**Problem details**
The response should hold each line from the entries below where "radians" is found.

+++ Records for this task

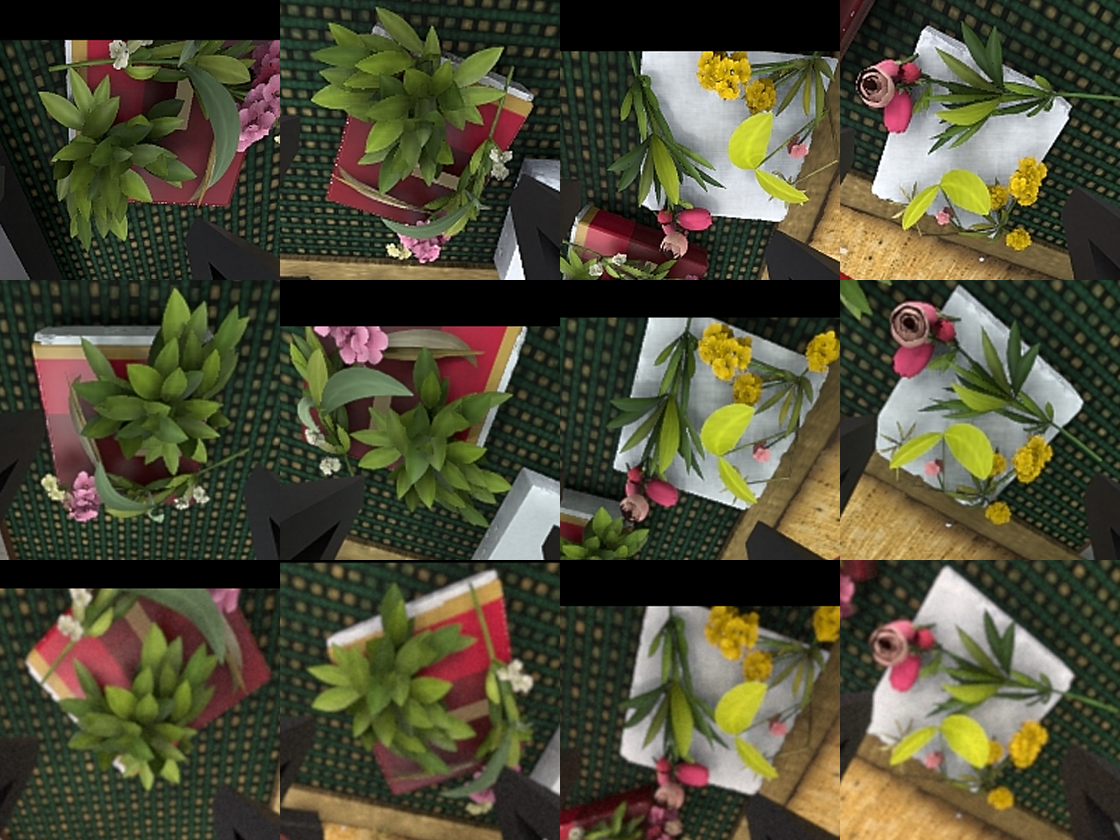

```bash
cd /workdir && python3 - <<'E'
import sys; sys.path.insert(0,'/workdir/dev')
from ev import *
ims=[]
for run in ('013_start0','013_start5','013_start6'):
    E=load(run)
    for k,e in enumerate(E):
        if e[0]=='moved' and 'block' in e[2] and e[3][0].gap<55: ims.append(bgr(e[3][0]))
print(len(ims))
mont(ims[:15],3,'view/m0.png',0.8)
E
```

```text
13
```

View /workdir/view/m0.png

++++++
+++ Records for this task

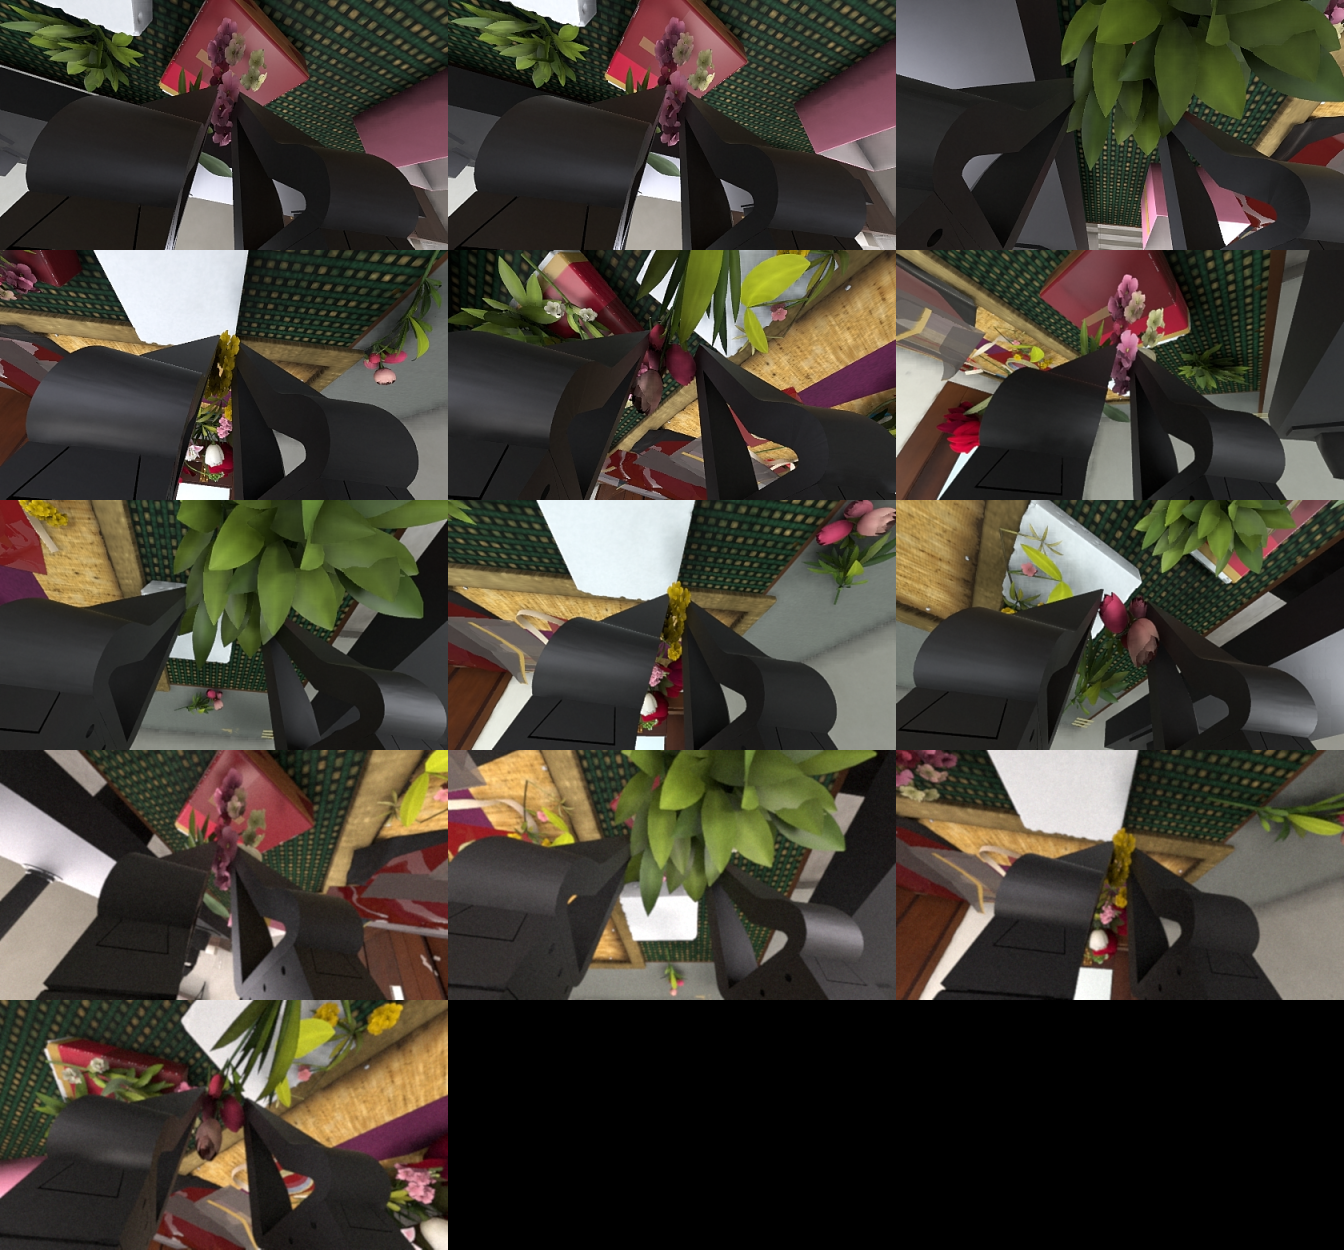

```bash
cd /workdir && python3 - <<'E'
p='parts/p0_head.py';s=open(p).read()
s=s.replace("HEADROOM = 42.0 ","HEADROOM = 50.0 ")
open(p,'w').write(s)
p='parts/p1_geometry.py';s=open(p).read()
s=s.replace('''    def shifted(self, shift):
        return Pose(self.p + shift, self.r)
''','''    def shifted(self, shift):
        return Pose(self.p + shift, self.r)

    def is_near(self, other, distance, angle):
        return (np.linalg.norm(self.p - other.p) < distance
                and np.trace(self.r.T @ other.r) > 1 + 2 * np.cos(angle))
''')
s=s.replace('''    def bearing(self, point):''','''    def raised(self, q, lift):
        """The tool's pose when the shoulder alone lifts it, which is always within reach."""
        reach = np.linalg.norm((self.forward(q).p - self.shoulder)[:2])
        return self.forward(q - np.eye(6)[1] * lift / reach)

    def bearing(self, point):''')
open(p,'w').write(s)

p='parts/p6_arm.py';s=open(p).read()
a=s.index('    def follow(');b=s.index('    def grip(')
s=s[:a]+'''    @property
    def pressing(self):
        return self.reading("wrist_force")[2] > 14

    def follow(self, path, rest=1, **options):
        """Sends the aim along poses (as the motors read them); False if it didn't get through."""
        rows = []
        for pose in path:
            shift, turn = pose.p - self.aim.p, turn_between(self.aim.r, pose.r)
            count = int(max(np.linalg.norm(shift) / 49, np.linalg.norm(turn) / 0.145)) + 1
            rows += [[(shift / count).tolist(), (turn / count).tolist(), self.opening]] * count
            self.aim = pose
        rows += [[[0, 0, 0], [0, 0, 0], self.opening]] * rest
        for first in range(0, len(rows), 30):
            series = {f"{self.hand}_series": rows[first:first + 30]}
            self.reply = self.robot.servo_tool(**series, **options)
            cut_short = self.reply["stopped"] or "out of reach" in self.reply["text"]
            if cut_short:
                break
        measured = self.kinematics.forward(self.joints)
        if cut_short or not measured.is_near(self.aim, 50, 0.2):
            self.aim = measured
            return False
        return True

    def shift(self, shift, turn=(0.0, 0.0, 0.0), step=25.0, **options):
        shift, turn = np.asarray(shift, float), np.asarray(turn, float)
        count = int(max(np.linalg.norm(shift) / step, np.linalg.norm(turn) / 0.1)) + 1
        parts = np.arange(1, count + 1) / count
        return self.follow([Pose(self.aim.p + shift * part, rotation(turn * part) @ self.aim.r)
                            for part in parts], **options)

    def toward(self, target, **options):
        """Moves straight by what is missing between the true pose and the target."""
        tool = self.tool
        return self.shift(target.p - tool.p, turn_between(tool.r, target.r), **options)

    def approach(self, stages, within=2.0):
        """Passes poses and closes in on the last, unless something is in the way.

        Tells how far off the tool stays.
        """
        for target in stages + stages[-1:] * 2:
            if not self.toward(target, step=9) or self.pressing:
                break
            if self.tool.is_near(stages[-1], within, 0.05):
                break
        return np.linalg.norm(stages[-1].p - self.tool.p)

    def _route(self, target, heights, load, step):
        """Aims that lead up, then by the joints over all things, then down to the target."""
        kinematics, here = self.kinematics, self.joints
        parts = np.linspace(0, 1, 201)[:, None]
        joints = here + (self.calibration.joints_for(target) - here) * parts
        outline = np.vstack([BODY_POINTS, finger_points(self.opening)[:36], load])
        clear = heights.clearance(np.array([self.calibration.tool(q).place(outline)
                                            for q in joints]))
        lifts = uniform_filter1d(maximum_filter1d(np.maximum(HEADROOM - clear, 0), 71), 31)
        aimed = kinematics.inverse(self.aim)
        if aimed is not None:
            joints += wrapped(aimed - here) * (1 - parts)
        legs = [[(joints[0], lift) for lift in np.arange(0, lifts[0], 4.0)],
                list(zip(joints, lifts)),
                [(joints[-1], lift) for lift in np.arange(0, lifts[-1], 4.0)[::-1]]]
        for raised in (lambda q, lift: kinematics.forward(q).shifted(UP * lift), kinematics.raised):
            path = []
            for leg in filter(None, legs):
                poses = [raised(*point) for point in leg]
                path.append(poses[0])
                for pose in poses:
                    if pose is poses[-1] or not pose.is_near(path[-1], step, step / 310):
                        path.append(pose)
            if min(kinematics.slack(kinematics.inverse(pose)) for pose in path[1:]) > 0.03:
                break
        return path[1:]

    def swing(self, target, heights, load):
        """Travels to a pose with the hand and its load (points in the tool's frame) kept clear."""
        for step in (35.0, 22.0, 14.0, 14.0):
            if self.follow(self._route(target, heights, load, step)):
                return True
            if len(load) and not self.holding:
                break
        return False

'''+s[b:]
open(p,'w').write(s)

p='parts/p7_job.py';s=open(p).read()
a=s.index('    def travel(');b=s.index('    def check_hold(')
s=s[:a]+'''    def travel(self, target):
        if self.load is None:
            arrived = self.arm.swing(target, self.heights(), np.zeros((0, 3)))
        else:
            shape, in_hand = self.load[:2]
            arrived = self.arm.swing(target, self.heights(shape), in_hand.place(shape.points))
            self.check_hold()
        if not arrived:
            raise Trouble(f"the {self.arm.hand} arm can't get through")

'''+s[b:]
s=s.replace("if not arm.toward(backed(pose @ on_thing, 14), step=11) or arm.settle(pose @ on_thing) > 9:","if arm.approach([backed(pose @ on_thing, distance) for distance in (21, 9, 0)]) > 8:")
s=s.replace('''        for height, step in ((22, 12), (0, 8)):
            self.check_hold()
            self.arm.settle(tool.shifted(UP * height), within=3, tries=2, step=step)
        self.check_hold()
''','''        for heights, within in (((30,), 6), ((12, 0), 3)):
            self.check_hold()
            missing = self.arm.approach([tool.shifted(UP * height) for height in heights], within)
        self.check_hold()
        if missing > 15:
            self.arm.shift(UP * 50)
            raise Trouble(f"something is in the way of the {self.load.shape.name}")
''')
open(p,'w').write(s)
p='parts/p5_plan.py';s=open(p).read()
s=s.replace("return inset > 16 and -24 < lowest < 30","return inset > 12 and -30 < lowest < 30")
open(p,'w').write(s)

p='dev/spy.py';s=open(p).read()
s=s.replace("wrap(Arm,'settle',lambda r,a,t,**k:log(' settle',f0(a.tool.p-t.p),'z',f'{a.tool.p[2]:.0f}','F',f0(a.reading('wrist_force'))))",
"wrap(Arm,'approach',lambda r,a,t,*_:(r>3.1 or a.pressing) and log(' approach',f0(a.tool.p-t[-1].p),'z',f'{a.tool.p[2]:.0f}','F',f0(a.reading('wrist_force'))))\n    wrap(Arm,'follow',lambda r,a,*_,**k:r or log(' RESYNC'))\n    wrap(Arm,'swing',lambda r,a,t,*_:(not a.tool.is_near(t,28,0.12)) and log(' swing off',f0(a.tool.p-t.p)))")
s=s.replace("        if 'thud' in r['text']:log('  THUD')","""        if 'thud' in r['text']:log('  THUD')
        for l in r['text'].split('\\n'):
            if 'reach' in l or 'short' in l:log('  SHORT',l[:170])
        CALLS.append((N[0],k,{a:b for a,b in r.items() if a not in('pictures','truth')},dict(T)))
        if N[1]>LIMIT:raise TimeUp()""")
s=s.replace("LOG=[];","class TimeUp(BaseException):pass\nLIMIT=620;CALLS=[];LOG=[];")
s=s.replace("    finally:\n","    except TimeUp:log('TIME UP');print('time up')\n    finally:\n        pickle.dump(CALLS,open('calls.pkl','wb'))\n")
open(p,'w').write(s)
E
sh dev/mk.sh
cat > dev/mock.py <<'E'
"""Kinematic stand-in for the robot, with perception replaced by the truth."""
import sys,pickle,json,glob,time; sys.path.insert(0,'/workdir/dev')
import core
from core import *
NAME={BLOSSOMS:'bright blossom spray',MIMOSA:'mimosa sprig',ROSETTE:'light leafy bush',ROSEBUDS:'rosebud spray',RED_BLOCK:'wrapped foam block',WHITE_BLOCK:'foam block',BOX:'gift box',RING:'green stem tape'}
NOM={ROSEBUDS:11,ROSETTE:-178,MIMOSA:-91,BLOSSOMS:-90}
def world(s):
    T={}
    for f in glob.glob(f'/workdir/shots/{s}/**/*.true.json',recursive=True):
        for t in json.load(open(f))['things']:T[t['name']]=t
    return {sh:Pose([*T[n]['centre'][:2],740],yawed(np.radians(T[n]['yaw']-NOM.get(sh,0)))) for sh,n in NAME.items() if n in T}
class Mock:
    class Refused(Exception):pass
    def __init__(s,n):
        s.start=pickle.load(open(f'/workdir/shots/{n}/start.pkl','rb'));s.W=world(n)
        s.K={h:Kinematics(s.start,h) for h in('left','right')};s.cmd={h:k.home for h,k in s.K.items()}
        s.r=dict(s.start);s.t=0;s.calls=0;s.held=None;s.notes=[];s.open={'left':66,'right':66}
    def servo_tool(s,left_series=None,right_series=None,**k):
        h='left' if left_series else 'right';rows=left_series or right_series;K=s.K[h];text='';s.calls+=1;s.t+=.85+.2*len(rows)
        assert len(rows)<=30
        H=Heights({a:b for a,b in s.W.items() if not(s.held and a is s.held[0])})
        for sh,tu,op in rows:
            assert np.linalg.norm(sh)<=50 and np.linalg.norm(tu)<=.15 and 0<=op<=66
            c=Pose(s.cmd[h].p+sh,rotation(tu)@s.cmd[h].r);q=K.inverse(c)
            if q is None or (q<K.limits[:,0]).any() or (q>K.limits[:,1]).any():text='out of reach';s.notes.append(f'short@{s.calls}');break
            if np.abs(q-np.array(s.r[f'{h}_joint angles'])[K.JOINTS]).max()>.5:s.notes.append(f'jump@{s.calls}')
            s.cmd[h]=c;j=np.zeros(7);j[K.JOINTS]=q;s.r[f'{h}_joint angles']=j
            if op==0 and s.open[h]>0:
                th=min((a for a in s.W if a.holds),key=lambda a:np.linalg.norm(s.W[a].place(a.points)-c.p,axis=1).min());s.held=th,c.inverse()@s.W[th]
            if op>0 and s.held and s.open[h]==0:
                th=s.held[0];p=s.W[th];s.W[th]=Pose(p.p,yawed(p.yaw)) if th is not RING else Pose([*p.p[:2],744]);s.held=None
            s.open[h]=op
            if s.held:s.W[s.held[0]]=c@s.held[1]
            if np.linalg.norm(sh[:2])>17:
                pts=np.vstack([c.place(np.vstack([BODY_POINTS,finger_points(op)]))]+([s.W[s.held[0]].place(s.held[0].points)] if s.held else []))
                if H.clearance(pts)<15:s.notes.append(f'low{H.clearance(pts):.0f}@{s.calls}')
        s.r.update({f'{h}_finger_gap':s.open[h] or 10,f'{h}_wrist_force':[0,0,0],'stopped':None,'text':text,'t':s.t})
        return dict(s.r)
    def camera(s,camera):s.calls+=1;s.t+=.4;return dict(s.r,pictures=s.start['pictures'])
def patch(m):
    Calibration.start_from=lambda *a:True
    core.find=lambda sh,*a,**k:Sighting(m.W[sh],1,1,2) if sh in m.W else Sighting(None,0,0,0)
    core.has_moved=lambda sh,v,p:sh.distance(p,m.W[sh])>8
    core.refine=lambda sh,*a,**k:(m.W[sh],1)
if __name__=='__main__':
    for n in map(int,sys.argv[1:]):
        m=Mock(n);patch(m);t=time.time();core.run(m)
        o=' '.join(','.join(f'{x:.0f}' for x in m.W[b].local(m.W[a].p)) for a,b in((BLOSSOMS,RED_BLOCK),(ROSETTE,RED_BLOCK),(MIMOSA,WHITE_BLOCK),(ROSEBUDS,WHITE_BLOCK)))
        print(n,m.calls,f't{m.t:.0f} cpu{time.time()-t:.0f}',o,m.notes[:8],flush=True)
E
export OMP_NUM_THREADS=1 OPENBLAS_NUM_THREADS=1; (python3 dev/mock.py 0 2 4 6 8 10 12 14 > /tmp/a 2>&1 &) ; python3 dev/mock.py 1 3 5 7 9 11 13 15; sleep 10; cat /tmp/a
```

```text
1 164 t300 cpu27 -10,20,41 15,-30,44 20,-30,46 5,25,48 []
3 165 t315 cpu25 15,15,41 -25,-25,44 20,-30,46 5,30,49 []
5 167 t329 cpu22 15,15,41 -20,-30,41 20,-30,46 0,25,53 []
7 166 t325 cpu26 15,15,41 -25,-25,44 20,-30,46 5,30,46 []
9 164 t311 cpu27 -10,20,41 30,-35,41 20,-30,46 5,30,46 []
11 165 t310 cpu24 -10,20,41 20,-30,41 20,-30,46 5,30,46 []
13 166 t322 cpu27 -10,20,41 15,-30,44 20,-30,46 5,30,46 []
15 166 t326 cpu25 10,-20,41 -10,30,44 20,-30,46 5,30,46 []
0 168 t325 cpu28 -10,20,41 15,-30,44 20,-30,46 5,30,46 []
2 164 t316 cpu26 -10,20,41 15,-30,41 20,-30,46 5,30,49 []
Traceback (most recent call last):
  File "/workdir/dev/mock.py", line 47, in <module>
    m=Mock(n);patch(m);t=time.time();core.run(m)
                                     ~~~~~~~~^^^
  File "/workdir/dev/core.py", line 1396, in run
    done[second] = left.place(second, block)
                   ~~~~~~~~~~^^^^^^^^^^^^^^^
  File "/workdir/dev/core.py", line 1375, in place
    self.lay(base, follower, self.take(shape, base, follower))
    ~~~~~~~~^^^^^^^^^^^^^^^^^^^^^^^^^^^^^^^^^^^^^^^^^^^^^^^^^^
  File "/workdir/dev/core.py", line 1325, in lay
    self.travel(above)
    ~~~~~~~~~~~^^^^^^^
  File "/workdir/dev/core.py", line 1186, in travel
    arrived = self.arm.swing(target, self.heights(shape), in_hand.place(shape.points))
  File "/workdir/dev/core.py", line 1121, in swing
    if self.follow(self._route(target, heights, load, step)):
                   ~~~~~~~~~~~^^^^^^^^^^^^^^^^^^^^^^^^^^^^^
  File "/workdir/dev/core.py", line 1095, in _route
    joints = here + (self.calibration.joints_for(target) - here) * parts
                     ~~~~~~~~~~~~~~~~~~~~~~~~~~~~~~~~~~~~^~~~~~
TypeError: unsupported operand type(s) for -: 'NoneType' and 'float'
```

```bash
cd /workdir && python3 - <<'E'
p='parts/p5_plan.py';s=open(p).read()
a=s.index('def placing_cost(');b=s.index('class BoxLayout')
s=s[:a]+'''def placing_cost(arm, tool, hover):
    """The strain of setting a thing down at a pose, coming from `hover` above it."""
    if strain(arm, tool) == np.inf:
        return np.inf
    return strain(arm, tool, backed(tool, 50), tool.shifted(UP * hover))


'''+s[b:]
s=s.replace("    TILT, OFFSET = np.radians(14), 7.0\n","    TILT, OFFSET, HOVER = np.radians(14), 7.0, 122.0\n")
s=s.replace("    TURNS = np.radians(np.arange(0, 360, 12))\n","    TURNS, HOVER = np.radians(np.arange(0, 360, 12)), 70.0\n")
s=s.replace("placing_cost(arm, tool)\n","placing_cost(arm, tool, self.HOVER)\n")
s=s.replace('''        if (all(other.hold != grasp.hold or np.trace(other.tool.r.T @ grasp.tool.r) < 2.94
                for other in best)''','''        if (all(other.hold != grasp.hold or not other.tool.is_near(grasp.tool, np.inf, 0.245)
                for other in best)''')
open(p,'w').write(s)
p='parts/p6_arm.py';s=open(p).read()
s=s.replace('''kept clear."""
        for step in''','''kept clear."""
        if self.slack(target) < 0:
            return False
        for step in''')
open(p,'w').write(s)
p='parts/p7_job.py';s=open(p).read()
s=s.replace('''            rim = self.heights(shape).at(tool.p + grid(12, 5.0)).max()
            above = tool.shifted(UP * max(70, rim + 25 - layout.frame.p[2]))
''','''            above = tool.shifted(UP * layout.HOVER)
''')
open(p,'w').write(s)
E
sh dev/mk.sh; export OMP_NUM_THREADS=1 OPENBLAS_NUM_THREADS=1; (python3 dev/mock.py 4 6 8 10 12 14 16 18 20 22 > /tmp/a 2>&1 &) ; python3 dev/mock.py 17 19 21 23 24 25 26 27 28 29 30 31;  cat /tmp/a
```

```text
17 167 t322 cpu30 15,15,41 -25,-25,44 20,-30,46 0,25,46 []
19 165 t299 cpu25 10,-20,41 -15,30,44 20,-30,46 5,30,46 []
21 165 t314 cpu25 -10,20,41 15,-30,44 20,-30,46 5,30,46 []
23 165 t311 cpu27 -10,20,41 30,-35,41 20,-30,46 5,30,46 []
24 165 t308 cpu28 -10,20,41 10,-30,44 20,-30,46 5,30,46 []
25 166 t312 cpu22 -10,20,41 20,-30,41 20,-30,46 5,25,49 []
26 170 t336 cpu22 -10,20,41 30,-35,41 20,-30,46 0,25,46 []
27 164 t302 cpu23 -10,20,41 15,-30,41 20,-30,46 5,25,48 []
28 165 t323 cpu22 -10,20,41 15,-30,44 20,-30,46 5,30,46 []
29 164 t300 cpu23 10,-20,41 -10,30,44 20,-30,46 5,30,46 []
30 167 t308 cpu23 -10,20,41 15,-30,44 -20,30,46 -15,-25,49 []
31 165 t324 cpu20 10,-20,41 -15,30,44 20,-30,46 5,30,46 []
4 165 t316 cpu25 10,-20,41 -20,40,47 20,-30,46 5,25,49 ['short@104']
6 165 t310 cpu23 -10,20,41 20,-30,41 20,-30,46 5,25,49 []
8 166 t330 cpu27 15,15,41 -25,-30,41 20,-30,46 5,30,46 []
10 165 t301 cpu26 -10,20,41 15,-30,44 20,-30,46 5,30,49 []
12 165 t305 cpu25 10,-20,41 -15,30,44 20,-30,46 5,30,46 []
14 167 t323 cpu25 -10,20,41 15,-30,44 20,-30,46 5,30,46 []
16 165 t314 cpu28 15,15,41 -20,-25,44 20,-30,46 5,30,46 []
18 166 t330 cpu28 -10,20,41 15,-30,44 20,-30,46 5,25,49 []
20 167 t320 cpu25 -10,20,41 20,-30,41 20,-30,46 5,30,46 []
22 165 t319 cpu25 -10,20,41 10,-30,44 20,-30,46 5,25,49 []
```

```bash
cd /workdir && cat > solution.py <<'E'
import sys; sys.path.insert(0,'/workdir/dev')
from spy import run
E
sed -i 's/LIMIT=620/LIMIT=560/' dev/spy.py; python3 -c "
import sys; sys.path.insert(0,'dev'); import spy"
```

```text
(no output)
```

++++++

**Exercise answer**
    return {sh:Pose([*T[n]['centre'][:2],740],yawed(np.radians(T[n]['yaw']-NOM.get(sh,0)))) for sh,n in NAME.items() if n in T}
s=s.replace("    TILT, OFFSET = np.radians(14), 7.0\n","    TILT, OFFSET, HOVER = np.radians(14), 7.0, 122.0\n")
s=s.replace("    TURNS = np.radians(np.arange(0, 360, 12))\n","    TURNS, HOVER = np.radians(np.arange(0, 360, 12)), 70.0\n")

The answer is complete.